Wind River did “all the joinery and planing and made mortise and tenon and angle cuts at its shop, before unloading and assembled the pieces on site. It took three and a half days to raise the frame, which the homeowners watched in fascination. “Just seeing how the crane worked and the pieces flew — we loved it,” says one homeowner. “It was really art — three-dimensional, like performance art.”
The 2,400-square-foot home lives large with an open floor plan on the main level, where the master bedroom is also located. “The kitchen came out bigger than we imagined and we love the way it’s all a giant open space,” the homeowner says. Upstairs is a guest bedroom and an L-shaped loft area used as a library. “It doesn’t look like living space, but it’s important to us,” says the homeowner.

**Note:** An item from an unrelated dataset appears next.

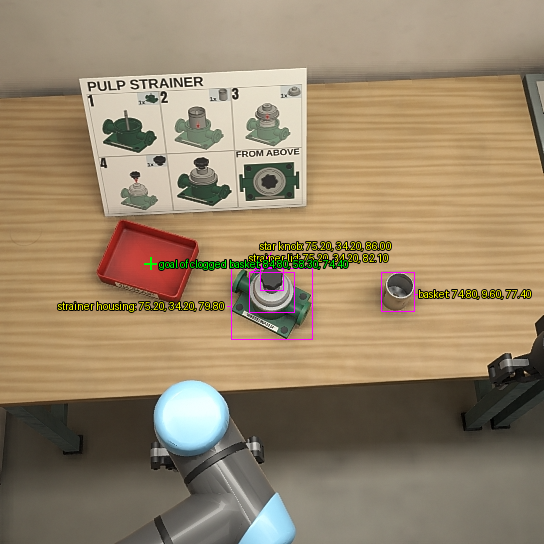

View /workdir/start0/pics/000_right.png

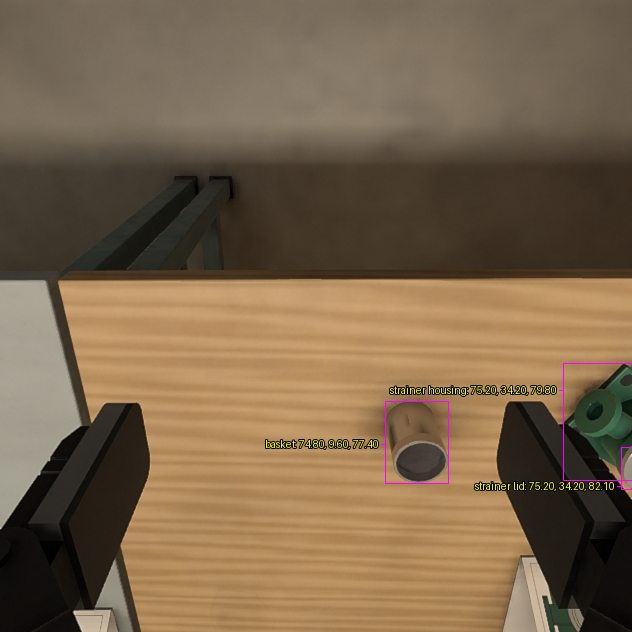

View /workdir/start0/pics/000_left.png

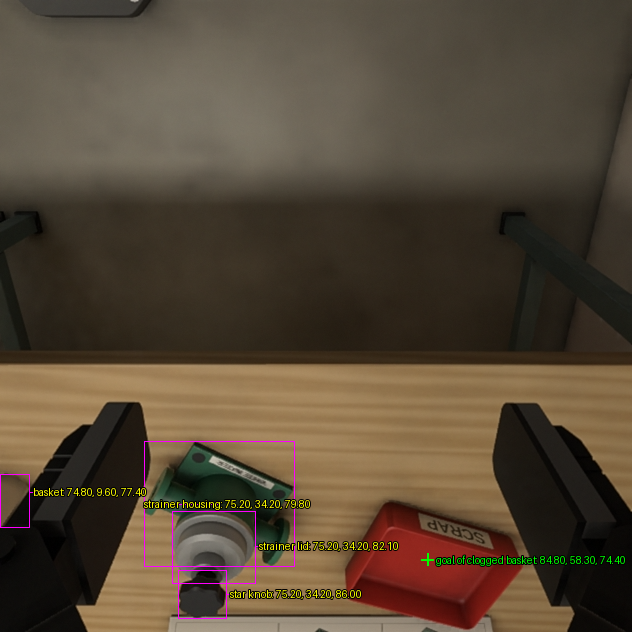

Bernholtz calls the design a “classic timber frame,” with a “gabled extension for the great room and shed porches off of that. There are nice features in the valleys in the home and in the details in how the great room ties in with the rest of the house.” Except for the master bedroom, which is built with SIPs and conventional framing, the house is structural timber frame.
The design maximizes passive solar. “We have the perfect combination of sun angle, the height of the windows and the depth of the roof overhang so the house is full of sun in the coldest part of the winter and the sun doesn’t invade in the summer,” the homeowner says. With radiant heat in the floor and good insulation, the house stays warm in winter. In summer, the couple open windows at night, close them in the morning and the house retains its temperature.
“We don’t need air conditioning,” they say. Evidence of Craftsman style appears naturally in the interior design where structural oak timbers do double duty as frames to highlight photographs, artwork, artifacts, and, of course, the landscape. Frame patterns on the walls are mimicked by the loft stair rail. As Stickley wrote, “There are elements of intrinsic beauty in the simplification of a house built on the log cabin idea.” While this house is not a cabin, its simple lines and low impact give it that “intrinsic beauty” and make it fit neatly into what the homeowner calls a “clean, quiet environment.”